If emergency medical personnel suspect you have sustained a spinal injury, they will do everything possible to prevent further injury. While medics work to stabilize your heart rate, breathing, and blood pressure, your head and neck will be put into a special brace to prevent movement and additional injury. You will be put on stiff back board to prevent injury while you are being loaded in the ambulance and taken to the hospital.

Once at the trauma center, doctors will continue to work to make sure that you are stabilized and that no further injury will occur. You will continue to be immobilized while undergoing tests such as CAT scans and MRIs; these imaging tests will help the doctors determine the extent of your injury.

In cases of severe injury to the neck area of the spinal cord, respiratory problems may occur. Doctors may need to help you breathe by giving you oxygen through a tube inserted down your throat; this process is called intubation.

Spinal cord injuries have a tendency to worsen after the initial injury. Blood pressure and blood flow may drop dramatically immediately after the injury or may remain fairly normal in the first few hours only to drop dramatically within a day or so. As blood pressure drops and blow flow decreases, inflammation sets in and nerve cells at a distance from the injury begin to die. Researchers still do not understand all of the reasons why the injury spreads in this way, but a corticosteroid drug first used for spinal cord injuries in the early 1990s may help reduce the extent of the spread.

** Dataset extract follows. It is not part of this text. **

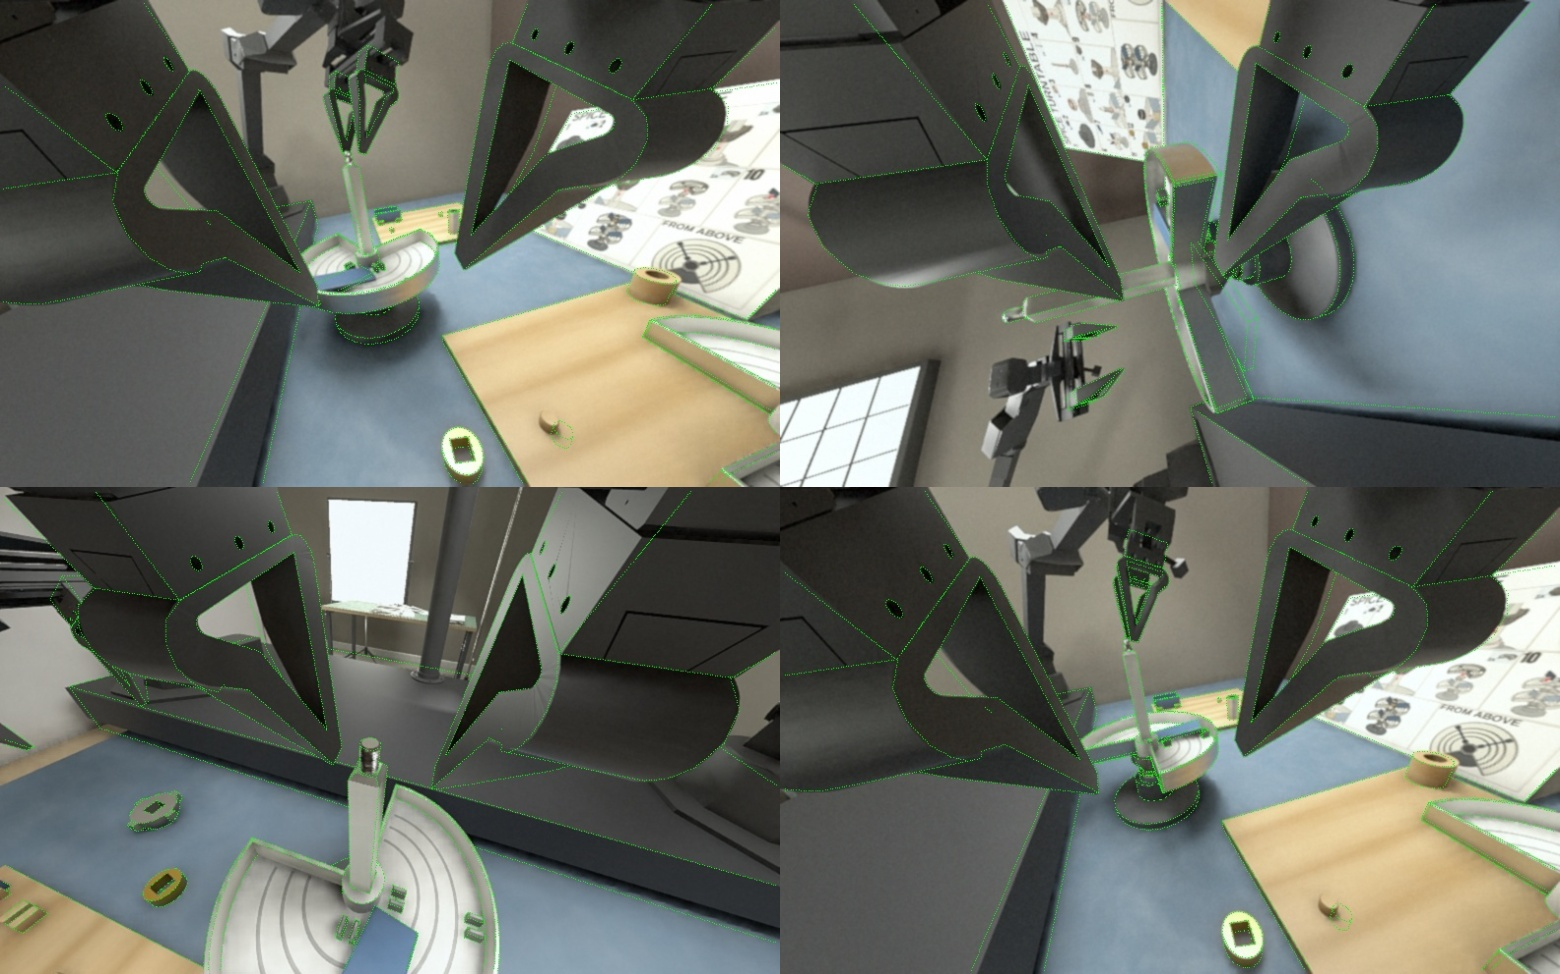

Doctors may give you this powerful corticosteroid, methylprednisolone (Medrol). When given within eight hours of the initial injury, methylprednisolone has been known to prevent further damage and to promote recovery in some people. Methylprednisolone reduces nerve damage and decreases inflammation around the injury. The use of methylprednisolone is controversial. It can cause serious side effects and some doctors believe it provides little benefit; however, other doctors are convinced that the drug is worth the risks and should be used to in most spinal cord injuries.

During the first few hours and days after a traumatic spinal cord injury, doctors may need to operate remove foreign objects, bone fragments, fractured vertebrae or herniated disks that are compressing the spine (decompressive surgery). Sometimes surgery is necessary to stabilize the spine; however, the precise time to perform emergency surgery is controversial. Some doctors believe that the sooner such an operation is performed, the greater chance a patient has of full recovery. Other doctors are convinced that surgery should be postponed for several days, so that the patients condition will be more stable.

The debate over when to perform surgery is yet to be settled, but in 2008 a comprehensive study seemed to indicate that earlier invention is better. According to the Surgical Treatment of Acute Spinal Cord Injury Study (STASCIS) 24% of people who underwent decompressive surgery within a day of their initial injury showed significant improvement when measured by the American Spinal Injury Association (ASIA) scale. The condition of these patients improved by two grades or better on this scale. While doctors are encouraged by the studys results, it is still too early for a definitive decision on these results. More research must be done.

Read this article:
Spinal Cord Injury Treatment

Related Posts
This entry was posted in Spinal Cord Injury Treatment. Bookmark the permalink.

Comments are closed.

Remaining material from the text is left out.